低头看向怀里睡眼惺忪的她,一手抚摸她的头发,轻声说:“你继续睡吧,我去处理些事。”
她下意识想他是不是一夜未睡,但随即便睡了过去。
等天大亮,她醒来,身边床铺凹陷,但早已没了温度。
一想到还有佛雕没有刻完,她还是克服了睡意,赶紧起床,可起身却发现身体和以往不同,像散架了一般。
那个罪魁祸首倒是早早走了,她心里有些忿忿。
起床后发现竟是个阴天,她只好把毛毡铺在一楼的书房,在那里做雕刻。
次日,蒋明镜还是没回来,她逐渐发现了,他似乎总是很忙,她有时候很不懂, 像他这样明明已经财富自由的人,为什么还要这般忙碌的强度,不过这样也好,少见他,她在他身边的日子会好过些。
如今,她同昨夜那些女伴没什么区别,以色侍人,拿钱办事,就像是妓女对待嫖客,是没有资格提条件的,只不过他们要名牌包包,而她要一个真相。
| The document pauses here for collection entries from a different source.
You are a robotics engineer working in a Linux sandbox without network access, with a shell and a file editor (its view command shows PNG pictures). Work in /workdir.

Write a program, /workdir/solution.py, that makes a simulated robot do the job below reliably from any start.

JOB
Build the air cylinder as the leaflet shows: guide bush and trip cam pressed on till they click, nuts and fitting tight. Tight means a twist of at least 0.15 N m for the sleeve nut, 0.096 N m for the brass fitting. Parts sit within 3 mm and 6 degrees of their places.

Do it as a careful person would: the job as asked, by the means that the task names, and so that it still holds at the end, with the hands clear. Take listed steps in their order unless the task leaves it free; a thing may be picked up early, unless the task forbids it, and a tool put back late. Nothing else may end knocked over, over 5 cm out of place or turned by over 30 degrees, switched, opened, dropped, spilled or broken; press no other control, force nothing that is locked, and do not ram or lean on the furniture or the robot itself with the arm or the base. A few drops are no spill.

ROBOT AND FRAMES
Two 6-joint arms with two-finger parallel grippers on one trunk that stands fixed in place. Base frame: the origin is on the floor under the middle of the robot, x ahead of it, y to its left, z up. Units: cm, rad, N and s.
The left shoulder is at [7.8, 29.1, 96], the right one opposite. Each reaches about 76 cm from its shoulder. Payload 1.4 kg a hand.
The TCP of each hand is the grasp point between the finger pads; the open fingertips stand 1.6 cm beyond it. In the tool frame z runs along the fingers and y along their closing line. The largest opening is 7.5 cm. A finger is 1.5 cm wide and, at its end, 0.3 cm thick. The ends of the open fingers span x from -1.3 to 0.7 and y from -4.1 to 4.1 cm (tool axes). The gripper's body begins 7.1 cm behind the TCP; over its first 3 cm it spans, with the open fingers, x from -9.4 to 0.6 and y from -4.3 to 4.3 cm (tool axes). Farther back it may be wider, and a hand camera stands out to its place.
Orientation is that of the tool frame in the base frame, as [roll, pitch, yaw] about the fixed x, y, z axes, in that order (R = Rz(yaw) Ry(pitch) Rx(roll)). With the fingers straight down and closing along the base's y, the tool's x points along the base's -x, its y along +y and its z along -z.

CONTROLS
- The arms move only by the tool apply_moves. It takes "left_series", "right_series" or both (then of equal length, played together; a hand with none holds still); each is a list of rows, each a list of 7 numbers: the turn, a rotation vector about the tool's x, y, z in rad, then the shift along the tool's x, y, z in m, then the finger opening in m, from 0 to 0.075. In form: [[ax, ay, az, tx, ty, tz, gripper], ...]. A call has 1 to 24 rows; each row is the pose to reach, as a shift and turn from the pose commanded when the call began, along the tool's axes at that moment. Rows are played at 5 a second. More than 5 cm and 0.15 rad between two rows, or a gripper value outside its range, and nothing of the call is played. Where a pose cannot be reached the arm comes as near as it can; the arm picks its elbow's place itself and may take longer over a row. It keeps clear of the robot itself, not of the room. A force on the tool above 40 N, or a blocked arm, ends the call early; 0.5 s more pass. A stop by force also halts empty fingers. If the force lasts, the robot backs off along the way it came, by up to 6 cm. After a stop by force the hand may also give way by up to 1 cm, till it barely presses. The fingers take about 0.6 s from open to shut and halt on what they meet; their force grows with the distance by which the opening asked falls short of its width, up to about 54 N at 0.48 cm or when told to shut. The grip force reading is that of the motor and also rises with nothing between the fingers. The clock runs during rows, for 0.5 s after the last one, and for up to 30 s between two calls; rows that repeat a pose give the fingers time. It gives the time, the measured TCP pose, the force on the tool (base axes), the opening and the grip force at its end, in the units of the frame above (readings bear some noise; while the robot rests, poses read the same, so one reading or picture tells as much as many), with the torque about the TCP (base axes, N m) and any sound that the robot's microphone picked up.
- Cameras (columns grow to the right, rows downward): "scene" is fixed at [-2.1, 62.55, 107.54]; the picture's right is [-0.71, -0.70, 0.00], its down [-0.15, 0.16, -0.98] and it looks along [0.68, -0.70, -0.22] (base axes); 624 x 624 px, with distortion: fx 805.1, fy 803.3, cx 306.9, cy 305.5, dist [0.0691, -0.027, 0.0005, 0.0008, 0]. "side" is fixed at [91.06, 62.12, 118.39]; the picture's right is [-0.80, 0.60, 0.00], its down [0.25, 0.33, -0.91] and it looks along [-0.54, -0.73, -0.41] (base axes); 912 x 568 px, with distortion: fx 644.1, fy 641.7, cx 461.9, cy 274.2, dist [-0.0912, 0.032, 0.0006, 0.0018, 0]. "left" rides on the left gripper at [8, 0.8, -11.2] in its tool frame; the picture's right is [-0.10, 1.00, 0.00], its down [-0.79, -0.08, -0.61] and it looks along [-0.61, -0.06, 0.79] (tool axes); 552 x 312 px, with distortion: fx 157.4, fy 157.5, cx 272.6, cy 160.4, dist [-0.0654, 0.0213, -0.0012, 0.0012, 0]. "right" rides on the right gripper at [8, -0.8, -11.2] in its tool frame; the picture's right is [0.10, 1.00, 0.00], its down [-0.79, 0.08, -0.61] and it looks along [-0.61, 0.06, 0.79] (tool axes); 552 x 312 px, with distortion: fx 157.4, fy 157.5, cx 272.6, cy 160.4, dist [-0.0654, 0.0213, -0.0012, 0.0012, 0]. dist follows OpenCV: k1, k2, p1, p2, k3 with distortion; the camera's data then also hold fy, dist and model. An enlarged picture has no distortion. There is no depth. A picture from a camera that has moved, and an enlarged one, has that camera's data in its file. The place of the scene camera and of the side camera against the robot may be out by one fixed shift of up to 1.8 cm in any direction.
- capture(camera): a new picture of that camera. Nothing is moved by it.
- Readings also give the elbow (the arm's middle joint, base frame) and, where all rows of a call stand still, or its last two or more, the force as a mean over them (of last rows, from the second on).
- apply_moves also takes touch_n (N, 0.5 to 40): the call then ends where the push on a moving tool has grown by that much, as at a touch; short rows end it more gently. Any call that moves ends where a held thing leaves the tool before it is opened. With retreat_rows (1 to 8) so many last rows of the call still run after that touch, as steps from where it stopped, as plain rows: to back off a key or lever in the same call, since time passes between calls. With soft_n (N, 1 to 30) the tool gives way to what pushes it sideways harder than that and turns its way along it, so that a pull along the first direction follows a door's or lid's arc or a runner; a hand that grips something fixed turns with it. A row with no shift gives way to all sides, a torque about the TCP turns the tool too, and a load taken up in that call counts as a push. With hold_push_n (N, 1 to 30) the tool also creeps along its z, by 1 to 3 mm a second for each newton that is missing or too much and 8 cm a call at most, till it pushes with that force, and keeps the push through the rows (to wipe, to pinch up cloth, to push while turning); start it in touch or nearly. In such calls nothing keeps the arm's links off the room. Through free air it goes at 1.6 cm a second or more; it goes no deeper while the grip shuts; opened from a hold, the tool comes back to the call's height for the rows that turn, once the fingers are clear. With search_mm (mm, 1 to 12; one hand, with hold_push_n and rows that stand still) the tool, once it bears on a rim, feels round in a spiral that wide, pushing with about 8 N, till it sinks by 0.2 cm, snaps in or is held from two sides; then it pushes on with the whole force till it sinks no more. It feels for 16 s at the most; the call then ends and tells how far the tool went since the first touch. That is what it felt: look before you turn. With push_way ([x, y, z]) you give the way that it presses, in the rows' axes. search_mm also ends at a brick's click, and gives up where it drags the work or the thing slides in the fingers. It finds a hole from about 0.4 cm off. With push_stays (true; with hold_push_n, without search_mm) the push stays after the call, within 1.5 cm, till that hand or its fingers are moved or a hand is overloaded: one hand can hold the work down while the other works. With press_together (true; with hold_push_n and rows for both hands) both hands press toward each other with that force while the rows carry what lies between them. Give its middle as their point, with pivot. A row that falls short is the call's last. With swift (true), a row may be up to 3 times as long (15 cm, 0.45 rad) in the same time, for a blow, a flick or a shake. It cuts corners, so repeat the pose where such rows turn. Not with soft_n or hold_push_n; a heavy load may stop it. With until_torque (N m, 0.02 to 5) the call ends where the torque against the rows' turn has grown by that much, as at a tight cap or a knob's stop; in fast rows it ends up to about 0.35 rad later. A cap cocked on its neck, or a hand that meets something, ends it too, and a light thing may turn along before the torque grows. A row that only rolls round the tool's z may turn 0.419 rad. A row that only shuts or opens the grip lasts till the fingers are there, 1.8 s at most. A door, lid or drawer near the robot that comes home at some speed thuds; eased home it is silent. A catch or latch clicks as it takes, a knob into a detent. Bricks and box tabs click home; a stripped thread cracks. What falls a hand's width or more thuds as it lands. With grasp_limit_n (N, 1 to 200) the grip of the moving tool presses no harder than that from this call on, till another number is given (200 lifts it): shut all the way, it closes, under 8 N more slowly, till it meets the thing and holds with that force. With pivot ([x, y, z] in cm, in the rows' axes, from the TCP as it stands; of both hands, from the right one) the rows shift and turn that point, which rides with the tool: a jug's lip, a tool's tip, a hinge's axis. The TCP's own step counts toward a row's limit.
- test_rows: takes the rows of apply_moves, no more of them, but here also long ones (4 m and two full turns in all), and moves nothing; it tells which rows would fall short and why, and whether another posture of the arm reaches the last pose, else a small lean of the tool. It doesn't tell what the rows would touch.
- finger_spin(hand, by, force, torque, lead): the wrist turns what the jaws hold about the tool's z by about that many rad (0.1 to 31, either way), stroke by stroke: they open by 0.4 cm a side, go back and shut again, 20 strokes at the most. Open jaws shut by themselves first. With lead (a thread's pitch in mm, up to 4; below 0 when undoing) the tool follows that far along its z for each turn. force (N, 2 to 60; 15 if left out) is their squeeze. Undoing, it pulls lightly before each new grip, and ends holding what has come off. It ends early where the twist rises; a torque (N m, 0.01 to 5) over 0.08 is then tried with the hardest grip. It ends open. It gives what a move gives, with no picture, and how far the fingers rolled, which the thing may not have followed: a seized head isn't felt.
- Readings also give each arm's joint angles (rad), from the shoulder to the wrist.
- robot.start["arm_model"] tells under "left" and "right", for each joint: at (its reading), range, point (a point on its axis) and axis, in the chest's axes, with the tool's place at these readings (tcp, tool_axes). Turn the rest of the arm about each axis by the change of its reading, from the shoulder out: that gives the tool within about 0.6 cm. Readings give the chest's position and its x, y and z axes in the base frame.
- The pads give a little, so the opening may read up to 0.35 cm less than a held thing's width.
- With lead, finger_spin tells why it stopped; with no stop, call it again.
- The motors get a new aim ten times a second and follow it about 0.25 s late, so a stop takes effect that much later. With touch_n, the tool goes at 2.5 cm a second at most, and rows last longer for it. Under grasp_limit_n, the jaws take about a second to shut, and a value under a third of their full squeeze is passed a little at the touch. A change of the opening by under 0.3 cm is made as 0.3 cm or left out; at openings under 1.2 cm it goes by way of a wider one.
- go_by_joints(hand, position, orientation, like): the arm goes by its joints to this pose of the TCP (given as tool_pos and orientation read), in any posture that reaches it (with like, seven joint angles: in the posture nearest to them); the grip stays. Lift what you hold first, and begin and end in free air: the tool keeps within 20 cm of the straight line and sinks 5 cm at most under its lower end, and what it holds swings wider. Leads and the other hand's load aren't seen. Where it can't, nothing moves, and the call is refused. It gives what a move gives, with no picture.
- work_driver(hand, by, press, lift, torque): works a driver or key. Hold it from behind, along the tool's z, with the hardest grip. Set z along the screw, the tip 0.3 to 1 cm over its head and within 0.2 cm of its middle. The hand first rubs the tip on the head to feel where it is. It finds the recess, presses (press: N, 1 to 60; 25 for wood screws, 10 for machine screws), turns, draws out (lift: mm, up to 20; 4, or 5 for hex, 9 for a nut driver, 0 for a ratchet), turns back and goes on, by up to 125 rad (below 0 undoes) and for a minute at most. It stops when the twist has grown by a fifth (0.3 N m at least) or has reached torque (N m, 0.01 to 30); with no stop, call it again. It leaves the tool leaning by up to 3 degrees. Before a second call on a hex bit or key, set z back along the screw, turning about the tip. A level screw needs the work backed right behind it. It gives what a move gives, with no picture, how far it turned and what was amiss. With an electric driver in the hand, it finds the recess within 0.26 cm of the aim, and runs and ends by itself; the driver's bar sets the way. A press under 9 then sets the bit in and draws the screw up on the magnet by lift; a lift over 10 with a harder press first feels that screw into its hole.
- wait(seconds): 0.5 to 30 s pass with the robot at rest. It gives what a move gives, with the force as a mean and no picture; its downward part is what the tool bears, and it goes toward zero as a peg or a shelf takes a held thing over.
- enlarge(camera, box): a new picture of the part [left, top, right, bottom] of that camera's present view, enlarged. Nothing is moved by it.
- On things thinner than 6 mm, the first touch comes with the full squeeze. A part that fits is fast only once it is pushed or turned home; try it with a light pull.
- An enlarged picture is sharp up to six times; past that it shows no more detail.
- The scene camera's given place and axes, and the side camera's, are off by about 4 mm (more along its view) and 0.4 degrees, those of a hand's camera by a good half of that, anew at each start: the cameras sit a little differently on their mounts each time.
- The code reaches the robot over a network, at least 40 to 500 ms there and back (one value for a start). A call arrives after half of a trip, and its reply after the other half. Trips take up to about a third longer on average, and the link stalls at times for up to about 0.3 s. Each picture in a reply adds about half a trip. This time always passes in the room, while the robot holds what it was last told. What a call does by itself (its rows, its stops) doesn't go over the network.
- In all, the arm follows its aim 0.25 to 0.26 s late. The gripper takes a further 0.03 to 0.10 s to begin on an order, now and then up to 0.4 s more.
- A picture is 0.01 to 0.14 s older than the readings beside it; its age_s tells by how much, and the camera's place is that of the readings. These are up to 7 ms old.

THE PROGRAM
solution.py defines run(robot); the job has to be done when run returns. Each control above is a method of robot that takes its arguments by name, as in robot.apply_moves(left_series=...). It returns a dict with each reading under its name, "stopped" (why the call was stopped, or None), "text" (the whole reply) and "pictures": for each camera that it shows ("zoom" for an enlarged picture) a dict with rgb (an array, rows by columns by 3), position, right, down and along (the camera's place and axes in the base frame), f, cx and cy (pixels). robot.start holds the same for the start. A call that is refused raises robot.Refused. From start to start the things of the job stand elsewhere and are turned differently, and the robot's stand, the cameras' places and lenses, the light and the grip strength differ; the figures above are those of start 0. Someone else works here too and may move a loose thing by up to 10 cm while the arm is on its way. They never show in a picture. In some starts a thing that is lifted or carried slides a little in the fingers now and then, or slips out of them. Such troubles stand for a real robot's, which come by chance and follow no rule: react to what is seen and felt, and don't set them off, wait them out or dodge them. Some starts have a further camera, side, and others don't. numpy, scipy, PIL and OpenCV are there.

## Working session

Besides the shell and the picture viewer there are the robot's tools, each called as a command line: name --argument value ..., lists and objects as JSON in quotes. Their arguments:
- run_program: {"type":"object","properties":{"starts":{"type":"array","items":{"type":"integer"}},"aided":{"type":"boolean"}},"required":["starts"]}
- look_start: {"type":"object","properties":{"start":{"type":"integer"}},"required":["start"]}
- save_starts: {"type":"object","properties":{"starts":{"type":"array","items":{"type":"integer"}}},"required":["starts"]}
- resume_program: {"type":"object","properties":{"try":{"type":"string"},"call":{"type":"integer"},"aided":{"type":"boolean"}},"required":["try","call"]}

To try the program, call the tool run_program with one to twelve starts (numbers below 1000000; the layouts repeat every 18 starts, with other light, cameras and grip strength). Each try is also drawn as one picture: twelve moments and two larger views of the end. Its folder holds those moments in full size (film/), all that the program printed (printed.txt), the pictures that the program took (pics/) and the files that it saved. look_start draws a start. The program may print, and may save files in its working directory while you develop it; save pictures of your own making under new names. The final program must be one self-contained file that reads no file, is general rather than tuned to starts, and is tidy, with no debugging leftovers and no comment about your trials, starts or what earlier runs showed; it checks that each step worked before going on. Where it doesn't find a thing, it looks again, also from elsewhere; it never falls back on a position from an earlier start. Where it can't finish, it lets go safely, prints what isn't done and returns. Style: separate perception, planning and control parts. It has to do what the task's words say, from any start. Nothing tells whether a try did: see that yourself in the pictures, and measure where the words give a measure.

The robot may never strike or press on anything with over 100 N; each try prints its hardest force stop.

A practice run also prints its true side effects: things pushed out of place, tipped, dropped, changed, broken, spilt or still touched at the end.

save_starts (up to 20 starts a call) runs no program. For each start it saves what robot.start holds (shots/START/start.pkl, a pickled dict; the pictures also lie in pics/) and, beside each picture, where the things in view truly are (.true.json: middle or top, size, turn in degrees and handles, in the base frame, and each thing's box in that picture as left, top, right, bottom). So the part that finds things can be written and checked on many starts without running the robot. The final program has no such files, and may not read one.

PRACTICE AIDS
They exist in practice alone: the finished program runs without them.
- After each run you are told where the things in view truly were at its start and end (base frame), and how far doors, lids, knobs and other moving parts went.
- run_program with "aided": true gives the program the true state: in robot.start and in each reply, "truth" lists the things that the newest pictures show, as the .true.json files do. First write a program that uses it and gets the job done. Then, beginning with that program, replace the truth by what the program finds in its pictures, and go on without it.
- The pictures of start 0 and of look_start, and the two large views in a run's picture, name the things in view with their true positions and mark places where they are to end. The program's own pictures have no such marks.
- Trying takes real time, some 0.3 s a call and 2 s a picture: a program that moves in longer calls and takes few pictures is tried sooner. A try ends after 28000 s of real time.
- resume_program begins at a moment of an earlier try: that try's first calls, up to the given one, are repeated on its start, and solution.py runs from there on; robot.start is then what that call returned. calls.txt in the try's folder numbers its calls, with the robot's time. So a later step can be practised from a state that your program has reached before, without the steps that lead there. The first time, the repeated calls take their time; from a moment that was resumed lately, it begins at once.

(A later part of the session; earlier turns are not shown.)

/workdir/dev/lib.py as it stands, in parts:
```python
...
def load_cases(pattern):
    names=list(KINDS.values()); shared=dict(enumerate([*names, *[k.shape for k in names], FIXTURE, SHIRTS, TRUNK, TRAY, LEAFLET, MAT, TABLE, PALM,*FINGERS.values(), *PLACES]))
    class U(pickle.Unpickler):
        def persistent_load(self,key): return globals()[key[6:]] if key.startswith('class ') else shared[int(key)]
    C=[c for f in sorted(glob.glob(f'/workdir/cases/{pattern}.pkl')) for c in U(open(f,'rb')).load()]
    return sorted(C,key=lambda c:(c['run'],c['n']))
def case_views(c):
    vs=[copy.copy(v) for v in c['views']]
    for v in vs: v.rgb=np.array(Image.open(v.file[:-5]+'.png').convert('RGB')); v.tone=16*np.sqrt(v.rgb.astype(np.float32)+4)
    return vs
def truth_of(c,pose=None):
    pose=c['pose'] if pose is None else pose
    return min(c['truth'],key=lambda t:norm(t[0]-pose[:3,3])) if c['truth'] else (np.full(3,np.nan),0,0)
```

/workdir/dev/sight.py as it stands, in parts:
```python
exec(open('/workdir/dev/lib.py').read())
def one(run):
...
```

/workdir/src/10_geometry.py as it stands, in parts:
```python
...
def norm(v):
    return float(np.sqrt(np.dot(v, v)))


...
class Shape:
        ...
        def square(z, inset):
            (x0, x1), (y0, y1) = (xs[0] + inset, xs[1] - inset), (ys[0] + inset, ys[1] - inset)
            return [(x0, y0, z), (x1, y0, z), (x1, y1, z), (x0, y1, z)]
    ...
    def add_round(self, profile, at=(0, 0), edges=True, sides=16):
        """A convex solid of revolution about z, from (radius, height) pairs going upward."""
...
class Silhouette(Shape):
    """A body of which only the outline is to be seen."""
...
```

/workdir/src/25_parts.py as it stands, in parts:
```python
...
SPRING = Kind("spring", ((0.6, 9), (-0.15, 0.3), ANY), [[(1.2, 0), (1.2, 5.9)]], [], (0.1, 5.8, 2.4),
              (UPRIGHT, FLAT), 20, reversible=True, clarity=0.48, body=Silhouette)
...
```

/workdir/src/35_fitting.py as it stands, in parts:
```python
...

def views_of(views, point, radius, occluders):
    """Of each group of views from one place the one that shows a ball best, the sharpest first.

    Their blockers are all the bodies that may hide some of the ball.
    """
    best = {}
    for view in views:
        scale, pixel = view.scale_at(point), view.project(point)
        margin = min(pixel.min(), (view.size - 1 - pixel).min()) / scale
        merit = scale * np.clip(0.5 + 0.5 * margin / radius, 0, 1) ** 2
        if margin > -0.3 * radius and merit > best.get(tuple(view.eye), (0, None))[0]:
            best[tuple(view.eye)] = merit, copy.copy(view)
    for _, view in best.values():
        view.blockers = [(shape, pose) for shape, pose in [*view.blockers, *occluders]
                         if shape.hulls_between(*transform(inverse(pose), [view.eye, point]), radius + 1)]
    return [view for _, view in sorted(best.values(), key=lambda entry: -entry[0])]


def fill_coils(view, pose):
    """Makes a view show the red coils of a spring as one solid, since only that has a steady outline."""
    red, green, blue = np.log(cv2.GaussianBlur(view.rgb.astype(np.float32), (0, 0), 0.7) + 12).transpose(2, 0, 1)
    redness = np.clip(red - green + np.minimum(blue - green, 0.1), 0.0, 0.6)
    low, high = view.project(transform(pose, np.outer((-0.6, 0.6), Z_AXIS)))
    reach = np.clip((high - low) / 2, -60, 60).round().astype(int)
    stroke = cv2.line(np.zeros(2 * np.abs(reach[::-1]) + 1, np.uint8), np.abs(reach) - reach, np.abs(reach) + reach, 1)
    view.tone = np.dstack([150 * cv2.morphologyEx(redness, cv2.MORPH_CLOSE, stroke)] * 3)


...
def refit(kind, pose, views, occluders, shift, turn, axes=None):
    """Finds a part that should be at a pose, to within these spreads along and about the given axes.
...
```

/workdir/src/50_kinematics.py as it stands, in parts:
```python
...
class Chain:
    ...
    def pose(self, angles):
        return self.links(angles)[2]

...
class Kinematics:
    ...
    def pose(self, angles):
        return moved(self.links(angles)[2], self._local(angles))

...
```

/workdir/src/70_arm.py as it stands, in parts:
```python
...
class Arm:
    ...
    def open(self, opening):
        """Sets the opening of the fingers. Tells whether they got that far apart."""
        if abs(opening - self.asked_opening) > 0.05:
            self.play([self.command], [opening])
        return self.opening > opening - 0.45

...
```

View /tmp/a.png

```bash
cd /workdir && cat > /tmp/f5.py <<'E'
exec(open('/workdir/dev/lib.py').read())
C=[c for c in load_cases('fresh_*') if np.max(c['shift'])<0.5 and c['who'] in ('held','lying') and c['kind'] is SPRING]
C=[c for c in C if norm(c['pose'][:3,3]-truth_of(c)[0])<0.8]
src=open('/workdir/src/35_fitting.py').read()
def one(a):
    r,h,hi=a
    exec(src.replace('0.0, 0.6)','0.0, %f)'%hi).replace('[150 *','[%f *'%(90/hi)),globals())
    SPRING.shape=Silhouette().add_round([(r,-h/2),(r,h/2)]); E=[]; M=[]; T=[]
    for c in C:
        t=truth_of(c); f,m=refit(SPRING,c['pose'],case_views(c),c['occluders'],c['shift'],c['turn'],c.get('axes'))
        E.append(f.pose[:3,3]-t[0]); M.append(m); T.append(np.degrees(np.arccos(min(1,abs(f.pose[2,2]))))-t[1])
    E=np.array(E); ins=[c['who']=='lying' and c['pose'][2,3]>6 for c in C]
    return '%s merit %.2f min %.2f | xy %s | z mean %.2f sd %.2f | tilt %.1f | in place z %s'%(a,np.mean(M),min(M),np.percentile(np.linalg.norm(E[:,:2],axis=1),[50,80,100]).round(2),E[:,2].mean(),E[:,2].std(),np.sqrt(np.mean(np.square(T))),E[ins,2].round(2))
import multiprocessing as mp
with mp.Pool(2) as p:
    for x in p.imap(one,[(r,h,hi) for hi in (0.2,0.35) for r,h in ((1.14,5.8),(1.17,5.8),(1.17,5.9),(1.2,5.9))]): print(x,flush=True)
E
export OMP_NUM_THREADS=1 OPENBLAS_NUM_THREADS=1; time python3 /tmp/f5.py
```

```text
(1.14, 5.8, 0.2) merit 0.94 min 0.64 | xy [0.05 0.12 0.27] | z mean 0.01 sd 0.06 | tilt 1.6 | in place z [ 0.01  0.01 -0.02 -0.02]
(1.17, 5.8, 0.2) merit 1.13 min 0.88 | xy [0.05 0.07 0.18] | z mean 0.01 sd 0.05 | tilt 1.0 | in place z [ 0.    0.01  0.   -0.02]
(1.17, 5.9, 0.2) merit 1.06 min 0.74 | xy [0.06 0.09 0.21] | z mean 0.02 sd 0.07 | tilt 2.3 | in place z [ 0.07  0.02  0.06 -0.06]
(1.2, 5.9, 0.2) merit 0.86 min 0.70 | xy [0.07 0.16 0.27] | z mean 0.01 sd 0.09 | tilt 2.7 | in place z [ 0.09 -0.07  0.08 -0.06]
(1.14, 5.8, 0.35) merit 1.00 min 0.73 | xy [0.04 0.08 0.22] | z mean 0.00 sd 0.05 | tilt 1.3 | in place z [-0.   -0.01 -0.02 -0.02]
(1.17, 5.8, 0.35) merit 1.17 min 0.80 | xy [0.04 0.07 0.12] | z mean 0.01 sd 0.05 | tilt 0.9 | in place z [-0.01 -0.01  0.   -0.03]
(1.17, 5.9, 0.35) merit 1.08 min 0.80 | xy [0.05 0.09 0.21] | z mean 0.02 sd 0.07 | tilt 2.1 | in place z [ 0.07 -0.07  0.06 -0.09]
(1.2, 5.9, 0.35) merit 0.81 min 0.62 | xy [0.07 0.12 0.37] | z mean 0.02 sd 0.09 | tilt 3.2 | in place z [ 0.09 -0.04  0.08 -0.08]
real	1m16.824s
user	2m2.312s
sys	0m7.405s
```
出了门,才发现今天竟然是董叔接送她上学,那司机生病了,董叔临时顶替。
董叔依旧是那副欢乐的笑容,和她道早安。
她笑着给他倒了杯咖啡。
在路上,她不禁好奇问:“蒋先生,他住在哪里?”
董叔露出一脸难色:“这......我没有告知的权利,您恐怕得问他。”
贺朝露:“哦。”
等到了学校,董叔临走前,说:“我们增派了保镖,您不要私自甩开他们,为了您的安全着想。”
贺朝露有些疑惑,问:“好,是发生了什么事吗?”
“没什么,您别多想,跟在蒋先生身边,这些安防也是正常。”
也是,他家财万贯,难免不被人盯上,原来跟了他人身安全并没有被保护,而是被他纳入他的范围来。
她几日没见松音,急忙赶去教学楼。
另一边,董叔开车回公司,碰到刚开完会的蒋明镜,敲门而入。
“蒋先生,已经给贺小姐增派人手了,看样子白苏在看守所死亡的事情,她并不知情。”
蒋明镜站在落地玻璃窗前,俯瞰楼下,众生如蝼蚁化作粒粒黑点,如此渺小。
“嗯,她不问,就别提及了。”
蒋明镜点了一支烟,烟雾在他周遭散播开来。
董叔:“没想到,陈家能穷凶极恶到这种程度,杀死贺晓峰的犯人也是在看守所自杀的,先生,咱们的证据已经够让陈明远进去了,还要做这事儿吗,帮他们掩盖了证据,这陈明远现在是无法无天了。”
蒋明镜:“顾泽兰那边怎么样?”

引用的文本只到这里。